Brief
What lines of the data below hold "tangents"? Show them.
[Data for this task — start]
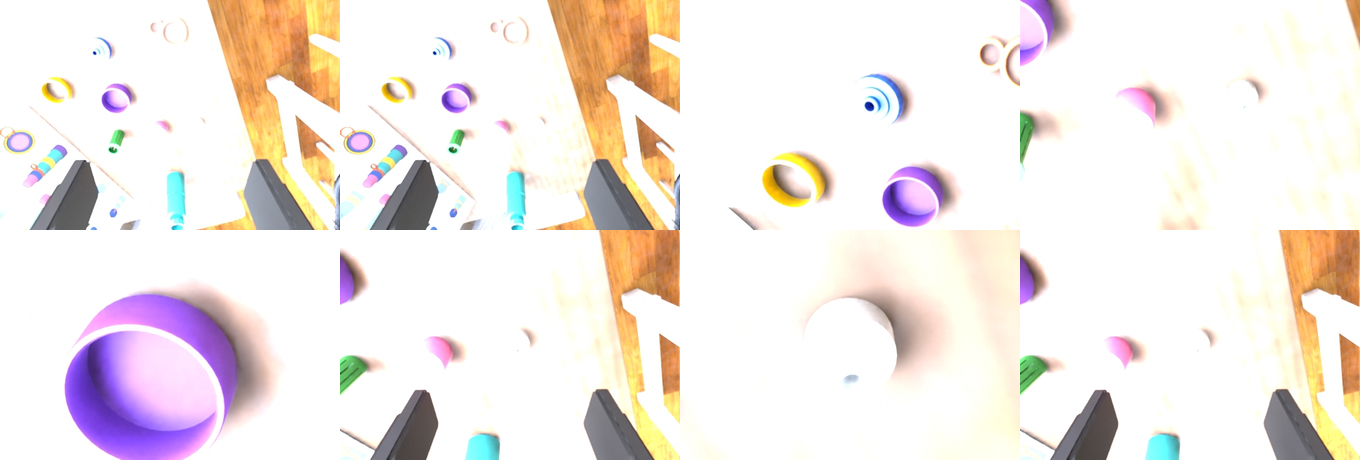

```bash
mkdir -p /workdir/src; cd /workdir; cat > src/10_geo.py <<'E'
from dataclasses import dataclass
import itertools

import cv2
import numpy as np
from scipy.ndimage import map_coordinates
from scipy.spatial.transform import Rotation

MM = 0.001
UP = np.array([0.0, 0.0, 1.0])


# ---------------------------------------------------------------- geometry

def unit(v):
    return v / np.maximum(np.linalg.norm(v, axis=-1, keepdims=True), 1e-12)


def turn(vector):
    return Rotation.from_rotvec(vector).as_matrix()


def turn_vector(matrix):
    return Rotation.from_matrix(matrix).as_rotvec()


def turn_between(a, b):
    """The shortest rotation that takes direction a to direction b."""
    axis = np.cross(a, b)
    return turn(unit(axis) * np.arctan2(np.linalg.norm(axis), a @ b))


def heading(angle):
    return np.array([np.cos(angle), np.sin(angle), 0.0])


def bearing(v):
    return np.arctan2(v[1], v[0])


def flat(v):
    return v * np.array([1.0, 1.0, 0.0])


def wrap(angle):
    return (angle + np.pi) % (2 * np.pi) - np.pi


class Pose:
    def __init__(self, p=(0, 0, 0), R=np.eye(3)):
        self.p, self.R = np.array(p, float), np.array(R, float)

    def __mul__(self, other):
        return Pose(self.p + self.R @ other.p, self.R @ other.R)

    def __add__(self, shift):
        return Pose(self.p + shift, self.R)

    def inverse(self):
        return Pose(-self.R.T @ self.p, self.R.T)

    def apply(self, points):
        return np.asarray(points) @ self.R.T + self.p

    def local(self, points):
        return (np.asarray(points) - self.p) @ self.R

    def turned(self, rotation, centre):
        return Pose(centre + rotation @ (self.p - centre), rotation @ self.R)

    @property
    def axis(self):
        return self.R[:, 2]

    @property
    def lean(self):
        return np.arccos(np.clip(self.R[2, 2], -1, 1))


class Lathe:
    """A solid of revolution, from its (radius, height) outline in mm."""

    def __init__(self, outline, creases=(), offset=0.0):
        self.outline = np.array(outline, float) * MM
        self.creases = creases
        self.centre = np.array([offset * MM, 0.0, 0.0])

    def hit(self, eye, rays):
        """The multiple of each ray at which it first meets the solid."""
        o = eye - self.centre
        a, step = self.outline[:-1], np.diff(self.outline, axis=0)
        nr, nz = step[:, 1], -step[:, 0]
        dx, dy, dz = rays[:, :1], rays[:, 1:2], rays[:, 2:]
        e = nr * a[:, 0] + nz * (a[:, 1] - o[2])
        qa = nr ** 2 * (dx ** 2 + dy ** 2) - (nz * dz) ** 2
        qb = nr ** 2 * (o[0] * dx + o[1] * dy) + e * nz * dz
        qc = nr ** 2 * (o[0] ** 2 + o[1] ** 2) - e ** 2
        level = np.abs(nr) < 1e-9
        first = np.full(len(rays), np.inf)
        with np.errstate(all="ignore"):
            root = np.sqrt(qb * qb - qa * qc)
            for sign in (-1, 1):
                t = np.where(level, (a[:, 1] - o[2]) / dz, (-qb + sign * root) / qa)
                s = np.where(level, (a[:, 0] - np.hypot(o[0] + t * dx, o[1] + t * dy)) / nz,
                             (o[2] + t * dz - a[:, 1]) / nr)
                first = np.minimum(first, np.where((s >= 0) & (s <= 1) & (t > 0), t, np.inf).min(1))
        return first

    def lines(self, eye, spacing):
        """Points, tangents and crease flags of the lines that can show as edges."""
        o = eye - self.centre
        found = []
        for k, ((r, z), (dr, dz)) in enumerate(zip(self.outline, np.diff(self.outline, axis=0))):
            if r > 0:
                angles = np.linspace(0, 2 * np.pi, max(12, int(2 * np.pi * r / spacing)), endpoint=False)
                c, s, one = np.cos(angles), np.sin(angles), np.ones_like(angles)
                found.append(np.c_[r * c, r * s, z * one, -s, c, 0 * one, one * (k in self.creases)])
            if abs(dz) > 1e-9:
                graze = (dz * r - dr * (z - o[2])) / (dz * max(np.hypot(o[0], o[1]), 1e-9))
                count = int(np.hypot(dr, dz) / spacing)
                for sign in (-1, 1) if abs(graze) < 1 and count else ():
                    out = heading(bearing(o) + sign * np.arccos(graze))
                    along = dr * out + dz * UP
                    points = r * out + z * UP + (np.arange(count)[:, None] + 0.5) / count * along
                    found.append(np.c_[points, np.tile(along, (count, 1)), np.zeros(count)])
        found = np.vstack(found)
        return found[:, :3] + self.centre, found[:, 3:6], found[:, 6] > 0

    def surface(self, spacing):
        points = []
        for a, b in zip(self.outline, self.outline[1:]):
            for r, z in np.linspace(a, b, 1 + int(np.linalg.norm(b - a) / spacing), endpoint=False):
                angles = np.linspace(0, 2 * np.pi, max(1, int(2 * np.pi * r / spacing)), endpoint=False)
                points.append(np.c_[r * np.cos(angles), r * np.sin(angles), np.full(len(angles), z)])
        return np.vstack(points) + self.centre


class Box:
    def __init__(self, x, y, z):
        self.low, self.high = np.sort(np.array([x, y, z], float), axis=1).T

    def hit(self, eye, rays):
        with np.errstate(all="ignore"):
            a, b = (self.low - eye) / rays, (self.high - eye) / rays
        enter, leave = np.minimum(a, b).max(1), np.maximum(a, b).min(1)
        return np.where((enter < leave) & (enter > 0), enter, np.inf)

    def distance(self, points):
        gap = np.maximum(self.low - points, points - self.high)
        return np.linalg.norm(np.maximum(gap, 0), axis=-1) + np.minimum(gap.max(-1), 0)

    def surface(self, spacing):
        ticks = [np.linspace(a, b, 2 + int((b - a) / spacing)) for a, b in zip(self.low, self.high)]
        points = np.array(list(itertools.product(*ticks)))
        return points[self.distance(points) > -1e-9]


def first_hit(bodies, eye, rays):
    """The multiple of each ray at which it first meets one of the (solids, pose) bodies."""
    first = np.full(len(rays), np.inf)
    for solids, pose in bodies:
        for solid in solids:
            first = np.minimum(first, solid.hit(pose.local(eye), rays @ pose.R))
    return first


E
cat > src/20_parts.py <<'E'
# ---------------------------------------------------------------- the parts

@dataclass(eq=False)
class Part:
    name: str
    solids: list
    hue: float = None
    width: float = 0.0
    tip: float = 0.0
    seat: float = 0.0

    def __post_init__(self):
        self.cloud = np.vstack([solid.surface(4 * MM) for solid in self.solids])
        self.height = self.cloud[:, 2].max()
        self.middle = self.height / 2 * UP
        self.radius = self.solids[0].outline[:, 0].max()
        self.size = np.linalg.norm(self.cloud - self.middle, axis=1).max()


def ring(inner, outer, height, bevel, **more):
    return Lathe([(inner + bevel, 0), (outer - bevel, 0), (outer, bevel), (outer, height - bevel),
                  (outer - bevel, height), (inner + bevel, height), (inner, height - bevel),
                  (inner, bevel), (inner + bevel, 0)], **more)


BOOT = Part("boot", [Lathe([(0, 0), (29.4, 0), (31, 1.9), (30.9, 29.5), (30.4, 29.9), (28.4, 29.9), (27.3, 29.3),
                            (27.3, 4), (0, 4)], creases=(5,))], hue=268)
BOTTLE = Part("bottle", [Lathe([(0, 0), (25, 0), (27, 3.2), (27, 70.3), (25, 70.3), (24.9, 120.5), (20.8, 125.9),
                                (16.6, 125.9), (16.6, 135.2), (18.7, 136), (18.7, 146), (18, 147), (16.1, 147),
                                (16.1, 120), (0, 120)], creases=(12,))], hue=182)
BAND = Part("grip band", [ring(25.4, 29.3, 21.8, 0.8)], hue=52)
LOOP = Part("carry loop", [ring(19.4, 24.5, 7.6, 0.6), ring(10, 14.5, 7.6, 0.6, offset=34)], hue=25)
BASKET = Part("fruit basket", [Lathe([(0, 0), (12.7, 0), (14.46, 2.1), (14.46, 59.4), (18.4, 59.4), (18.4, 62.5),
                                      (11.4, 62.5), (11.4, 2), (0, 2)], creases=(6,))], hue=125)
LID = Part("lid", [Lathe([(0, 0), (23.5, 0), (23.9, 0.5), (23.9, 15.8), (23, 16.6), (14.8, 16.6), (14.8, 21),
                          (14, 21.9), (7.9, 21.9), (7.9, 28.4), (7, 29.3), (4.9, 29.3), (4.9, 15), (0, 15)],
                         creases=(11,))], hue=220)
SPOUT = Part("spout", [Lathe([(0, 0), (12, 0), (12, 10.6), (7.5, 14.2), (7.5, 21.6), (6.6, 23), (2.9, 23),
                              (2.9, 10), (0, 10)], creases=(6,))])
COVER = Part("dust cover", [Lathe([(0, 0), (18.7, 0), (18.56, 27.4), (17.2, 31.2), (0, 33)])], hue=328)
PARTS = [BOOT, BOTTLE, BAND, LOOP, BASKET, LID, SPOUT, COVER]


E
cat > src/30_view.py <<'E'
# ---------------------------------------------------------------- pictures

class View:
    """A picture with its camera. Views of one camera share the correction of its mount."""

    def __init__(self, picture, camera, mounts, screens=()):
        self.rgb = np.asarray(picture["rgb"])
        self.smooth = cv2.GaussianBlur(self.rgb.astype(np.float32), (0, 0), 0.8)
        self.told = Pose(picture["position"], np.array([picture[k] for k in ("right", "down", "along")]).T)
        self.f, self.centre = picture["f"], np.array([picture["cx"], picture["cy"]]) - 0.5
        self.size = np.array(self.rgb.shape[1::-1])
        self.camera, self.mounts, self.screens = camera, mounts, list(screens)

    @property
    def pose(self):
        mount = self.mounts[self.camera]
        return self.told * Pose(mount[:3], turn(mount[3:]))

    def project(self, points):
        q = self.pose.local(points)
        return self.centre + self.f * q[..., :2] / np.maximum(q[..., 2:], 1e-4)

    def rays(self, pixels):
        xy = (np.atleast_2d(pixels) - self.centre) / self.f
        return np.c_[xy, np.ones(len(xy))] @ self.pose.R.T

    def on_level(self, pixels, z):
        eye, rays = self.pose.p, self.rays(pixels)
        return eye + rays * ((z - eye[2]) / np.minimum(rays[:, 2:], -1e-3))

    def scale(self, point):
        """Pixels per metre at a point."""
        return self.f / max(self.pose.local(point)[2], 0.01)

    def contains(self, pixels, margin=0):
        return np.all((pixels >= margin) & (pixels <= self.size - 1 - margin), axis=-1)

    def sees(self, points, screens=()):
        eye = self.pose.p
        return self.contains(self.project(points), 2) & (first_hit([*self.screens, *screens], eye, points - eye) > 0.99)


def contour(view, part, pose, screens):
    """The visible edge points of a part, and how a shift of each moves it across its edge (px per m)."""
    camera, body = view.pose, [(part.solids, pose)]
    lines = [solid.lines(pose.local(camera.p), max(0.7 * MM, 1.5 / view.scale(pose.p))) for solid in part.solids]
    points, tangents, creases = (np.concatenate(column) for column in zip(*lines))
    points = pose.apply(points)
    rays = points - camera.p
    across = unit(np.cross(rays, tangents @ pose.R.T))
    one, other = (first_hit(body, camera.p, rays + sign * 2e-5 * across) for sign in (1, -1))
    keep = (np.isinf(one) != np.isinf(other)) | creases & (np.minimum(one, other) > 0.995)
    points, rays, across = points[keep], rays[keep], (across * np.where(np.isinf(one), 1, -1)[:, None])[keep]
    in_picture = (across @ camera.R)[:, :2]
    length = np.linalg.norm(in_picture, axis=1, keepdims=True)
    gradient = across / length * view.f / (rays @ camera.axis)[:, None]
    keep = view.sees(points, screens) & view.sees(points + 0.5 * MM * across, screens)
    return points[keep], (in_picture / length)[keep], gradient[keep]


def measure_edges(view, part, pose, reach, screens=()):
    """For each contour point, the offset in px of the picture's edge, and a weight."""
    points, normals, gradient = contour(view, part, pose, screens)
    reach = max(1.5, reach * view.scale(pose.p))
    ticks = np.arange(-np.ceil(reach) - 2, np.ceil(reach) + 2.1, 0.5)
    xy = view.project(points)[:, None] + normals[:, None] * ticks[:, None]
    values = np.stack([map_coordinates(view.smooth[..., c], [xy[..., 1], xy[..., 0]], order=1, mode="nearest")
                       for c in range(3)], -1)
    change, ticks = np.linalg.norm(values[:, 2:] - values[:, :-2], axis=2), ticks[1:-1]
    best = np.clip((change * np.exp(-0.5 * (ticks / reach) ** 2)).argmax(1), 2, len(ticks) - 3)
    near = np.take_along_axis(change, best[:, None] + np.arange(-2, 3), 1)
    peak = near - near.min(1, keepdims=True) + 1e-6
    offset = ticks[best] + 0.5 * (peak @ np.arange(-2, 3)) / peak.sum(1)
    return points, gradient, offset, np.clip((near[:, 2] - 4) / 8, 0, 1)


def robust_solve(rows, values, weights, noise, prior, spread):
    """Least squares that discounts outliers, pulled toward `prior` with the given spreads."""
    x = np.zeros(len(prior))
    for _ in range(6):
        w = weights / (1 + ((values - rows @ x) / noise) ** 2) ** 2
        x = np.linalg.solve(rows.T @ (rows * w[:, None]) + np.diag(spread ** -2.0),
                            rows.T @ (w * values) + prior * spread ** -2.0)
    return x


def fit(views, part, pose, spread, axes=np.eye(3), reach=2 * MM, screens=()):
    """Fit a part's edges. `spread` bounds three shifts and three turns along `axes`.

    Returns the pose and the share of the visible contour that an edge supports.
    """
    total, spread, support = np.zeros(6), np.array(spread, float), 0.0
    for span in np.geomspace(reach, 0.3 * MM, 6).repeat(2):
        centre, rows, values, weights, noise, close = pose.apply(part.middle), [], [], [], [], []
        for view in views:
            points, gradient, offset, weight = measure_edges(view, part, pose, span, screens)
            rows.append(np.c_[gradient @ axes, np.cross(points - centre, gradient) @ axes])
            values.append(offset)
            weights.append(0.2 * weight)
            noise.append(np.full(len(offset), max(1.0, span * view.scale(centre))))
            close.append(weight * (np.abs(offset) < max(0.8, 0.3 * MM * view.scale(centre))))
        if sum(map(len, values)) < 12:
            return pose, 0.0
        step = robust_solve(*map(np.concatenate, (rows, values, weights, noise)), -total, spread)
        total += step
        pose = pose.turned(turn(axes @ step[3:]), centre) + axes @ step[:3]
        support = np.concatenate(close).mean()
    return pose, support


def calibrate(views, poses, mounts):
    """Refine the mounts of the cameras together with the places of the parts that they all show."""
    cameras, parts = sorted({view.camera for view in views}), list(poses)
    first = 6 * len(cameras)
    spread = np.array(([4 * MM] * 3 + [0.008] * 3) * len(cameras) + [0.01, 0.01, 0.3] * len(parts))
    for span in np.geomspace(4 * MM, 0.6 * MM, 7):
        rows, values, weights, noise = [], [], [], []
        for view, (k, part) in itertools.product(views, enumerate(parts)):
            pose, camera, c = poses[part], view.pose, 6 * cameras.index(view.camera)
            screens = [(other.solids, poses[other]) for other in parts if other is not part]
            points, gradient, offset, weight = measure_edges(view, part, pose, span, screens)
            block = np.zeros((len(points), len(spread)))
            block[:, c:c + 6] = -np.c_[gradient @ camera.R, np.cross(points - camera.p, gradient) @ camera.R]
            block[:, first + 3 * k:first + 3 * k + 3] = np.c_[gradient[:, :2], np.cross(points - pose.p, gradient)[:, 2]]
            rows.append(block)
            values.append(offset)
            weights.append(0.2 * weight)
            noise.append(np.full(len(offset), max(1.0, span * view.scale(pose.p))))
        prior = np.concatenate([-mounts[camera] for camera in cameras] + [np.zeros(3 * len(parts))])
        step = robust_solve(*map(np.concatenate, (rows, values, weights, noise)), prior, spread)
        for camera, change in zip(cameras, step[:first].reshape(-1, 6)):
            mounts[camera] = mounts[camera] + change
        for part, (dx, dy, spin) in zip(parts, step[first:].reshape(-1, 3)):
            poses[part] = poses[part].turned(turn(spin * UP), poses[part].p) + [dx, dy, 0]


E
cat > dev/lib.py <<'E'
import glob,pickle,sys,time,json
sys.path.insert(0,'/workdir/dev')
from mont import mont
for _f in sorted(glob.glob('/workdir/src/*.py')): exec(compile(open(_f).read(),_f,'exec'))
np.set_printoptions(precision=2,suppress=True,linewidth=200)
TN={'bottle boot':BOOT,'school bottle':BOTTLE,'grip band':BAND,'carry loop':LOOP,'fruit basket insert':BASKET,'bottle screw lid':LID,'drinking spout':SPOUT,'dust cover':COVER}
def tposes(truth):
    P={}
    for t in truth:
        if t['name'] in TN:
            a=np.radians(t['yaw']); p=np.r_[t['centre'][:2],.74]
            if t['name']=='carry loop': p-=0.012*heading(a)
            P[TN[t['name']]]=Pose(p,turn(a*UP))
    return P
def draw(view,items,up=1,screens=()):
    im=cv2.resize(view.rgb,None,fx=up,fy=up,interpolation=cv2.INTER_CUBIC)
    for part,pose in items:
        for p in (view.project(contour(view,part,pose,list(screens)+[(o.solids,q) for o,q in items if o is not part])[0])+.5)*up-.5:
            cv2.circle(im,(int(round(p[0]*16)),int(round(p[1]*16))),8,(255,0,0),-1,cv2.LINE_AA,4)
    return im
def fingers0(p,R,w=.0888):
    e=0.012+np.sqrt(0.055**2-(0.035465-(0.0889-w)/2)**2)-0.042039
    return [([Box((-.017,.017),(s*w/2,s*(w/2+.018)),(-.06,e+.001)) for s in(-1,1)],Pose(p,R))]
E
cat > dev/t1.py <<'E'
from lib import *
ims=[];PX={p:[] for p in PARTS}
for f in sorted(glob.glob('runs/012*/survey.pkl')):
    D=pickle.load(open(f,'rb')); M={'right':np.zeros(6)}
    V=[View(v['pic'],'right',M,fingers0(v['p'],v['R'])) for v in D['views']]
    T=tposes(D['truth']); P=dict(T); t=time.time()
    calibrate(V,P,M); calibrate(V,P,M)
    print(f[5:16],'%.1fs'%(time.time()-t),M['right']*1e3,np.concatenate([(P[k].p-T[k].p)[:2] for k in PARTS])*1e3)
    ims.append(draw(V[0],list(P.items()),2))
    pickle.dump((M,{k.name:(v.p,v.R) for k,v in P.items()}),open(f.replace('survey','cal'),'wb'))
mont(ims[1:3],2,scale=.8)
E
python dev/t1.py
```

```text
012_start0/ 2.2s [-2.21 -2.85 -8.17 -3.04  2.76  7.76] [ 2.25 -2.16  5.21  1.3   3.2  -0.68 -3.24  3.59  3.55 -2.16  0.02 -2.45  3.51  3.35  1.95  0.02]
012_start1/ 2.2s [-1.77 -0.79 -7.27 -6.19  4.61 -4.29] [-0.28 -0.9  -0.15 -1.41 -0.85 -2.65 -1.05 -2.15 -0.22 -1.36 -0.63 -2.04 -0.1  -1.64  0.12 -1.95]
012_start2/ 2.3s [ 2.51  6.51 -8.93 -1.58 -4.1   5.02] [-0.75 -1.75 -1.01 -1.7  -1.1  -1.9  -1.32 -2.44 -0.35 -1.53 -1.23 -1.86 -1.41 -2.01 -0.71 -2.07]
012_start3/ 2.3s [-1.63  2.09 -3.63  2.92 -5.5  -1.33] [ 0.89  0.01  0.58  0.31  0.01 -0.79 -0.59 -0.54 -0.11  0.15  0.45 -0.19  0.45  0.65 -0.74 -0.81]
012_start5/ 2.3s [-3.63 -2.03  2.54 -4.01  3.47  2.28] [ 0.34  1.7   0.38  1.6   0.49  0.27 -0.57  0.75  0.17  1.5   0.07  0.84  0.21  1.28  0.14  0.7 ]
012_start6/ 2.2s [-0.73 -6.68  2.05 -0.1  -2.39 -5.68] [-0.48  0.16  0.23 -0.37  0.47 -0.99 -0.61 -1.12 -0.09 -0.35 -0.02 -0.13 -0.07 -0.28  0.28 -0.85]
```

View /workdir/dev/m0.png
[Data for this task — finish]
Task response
        """Points, tangents and crease flags of the lines that can show as edges."""
    points, tangents, creases = (np.concatenate(column) for column in zip(*lines))
    across = unit(np.cross(rays, tangents @ pose.R.T))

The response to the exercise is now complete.